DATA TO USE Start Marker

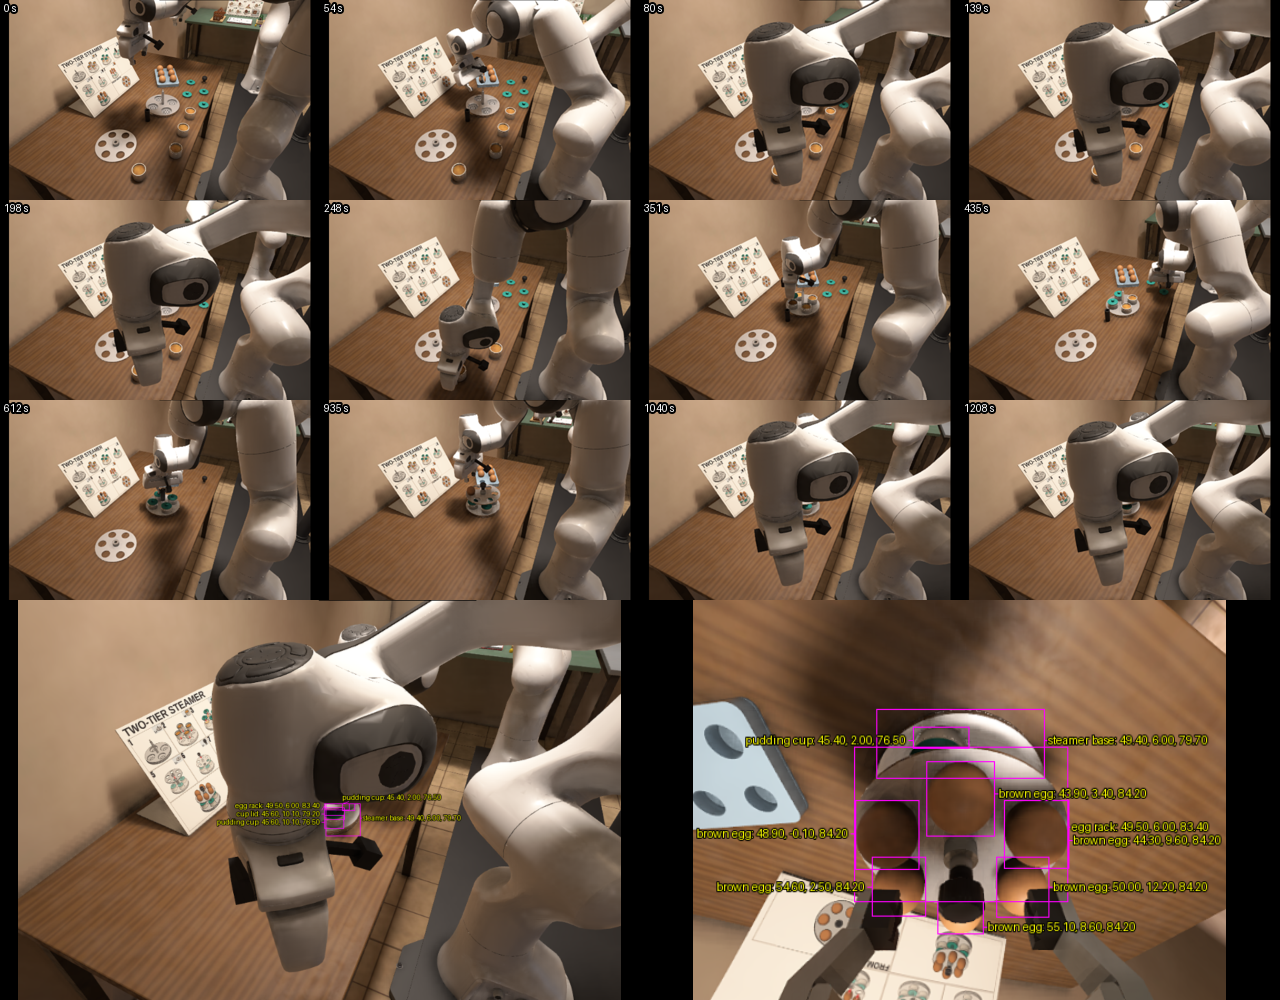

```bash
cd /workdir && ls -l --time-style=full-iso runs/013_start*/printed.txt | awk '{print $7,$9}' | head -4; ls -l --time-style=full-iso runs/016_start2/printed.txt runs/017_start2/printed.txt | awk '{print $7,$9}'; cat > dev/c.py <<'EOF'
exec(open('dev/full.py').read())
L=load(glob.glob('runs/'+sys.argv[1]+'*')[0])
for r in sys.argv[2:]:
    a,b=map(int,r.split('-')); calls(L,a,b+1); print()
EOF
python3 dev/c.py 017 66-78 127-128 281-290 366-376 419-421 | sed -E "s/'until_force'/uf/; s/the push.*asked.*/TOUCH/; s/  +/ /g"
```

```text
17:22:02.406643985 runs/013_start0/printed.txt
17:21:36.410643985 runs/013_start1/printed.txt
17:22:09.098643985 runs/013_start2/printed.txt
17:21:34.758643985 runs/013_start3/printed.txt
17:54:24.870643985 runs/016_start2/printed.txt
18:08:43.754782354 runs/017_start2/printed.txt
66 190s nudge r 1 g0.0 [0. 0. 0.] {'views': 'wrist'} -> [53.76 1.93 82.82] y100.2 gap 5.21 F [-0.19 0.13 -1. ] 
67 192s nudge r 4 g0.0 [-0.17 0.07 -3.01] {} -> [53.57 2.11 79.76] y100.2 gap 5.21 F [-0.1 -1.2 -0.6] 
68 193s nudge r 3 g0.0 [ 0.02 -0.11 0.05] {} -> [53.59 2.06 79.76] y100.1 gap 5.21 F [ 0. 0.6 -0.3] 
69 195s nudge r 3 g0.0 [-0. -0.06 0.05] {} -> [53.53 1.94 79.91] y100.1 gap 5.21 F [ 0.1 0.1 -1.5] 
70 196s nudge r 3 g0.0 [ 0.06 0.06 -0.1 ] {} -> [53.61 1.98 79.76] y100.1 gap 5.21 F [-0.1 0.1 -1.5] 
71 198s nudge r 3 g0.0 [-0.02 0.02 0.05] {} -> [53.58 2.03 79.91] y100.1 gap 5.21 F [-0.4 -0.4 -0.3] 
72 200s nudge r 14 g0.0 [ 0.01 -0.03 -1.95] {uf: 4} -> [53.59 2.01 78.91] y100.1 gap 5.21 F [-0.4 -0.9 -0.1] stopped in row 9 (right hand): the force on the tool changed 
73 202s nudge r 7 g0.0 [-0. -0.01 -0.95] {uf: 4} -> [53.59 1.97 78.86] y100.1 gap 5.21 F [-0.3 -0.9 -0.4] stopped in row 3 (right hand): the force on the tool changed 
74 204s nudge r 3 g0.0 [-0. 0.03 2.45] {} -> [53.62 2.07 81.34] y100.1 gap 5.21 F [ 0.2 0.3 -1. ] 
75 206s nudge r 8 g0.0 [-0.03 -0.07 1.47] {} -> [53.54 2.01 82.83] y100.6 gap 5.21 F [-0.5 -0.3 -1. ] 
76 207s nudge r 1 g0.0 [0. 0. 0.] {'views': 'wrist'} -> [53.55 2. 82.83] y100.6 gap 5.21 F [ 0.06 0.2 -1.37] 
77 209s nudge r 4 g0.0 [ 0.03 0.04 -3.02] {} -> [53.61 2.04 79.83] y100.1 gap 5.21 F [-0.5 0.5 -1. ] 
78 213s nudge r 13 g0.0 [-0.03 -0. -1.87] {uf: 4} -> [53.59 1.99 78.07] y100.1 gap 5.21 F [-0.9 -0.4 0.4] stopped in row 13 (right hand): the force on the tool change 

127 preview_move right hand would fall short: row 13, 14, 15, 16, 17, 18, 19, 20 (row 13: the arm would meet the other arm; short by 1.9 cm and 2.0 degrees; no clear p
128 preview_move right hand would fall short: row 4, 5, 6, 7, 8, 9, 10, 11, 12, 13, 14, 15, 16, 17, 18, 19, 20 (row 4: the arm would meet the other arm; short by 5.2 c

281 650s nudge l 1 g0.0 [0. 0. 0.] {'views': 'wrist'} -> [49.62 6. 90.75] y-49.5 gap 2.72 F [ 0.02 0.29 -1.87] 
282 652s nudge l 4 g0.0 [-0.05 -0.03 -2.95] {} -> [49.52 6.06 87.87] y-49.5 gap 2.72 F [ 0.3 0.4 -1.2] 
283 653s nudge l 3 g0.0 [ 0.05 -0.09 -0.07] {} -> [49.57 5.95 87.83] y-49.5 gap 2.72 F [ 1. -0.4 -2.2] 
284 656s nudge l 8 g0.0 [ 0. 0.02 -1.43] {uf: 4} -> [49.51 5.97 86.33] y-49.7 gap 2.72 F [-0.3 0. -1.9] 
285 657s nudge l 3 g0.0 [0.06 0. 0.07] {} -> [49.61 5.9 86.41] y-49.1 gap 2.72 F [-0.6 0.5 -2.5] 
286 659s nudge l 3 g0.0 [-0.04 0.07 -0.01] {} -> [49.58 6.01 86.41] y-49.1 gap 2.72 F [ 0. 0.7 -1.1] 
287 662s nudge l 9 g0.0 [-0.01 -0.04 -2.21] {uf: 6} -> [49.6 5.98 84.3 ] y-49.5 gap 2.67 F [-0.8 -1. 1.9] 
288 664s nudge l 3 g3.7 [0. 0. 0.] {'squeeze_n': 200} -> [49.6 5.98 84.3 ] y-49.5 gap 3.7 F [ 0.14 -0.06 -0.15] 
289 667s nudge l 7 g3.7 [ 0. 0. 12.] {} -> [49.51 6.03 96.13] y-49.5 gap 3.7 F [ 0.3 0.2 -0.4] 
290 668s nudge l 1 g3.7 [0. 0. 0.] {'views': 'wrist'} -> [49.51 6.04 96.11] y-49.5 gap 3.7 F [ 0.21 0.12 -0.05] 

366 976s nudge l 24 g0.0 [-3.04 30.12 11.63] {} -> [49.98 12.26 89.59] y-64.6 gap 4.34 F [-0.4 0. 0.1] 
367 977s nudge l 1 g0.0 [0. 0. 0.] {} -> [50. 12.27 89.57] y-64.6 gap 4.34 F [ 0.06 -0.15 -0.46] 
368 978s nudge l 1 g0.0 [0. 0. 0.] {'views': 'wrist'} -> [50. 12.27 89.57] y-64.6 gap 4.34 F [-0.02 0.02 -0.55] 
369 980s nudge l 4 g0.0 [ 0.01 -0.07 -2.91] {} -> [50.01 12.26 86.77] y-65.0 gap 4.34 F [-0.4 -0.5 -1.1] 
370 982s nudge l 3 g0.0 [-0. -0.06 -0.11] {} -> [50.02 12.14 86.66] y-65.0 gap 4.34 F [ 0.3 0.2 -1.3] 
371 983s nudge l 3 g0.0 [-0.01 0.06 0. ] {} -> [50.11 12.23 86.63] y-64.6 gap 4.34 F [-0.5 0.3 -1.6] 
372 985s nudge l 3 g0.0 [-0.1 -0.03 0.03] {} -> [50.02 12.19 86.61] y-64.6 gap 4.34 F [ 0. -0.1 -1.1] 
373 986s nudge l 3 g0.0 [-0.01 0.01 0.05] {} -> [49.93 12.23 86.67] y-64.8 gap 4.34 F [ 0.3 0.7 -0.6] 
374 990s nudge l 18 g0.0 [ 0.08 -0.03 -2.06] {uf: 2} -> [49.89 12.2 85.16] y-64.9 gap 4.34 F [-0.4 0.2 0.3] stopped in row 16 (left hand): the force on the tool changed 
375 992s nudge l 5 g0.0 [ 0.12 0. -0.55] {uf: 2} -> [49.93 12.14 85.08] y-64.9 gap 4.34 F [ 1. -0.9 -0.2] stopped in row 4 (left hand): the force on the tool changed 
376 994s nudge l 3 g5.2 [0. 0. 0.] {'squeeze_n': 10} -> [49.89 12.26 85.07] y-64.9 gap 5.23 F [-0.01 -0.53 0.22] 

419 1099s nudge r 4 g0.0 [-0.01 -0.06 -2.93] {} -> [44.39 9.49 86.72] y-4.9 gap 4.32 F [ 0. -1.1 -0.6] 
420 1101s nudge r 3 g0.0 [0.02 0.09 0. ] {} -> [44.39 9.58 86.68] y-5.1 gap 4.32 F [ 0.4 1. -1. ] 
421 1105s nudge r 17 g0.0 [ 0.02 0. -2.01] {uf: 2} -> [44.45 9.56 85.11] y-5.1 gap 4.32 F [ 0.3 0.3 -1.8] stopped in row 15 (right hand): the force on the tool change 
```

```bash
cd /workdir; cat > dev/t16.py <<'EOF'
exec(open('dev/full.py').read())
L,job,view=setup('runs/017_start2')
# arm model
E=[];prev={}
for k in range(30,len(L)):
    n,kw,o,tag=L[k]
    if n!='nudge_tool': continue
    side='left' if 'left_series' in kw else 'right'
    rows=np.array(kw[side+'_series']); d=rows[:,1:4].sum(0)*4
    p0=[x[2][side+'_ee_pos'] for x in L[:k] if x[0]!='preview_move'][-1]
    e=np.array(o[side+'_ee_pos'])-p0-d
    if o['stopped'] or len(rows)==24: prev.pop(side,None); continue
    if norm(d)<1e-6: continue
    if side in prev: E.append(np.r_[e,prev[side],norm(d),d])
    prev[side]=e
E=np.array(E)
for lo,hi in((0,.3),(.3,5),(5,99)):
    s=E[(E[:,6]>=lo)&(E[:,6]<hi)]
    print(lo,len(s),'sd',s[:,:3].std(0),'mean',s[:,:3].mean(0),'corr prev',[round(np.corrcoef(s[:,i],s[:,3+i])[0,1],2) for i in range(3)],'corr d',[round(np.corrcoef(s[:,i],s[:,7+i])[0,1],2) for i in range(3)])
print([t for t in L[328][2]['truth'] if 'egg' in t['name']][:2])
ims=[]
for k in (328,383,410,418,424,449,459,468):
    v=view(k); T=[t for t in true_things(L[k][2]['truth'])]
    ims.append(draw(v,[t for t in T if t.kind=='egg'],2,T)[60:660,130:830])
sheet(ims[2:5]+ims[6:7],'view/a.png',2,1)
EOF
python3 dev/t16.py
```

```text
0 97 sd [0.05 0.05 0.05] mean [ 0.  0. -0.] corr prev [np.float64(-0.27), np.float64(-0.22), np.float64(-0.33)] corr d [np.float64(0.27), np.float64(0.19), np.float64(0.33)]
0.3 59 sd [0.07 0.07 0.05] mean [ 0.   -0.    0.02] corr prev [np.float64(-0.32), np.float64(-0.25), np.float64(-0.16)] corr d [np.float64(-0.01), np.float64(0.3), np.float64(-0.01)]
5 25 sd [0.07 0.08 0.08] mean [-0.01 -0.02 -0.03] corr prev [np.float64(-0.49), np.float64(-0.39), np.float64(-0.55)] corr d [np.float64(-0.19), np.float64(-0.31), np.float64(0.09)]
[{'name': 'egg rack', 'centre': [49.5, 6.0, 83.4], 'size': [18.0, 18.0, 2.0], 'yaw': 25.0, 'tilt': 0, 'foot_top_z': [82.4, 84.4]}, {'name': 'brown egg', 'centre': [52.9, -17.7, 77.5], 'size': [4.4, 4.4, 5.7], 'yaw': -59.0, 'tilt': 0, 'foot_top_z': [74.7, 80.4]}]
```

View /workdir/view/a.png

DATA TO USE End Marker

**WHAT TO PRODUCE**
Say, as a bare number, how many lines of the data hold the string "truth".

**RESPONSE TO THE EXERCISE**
2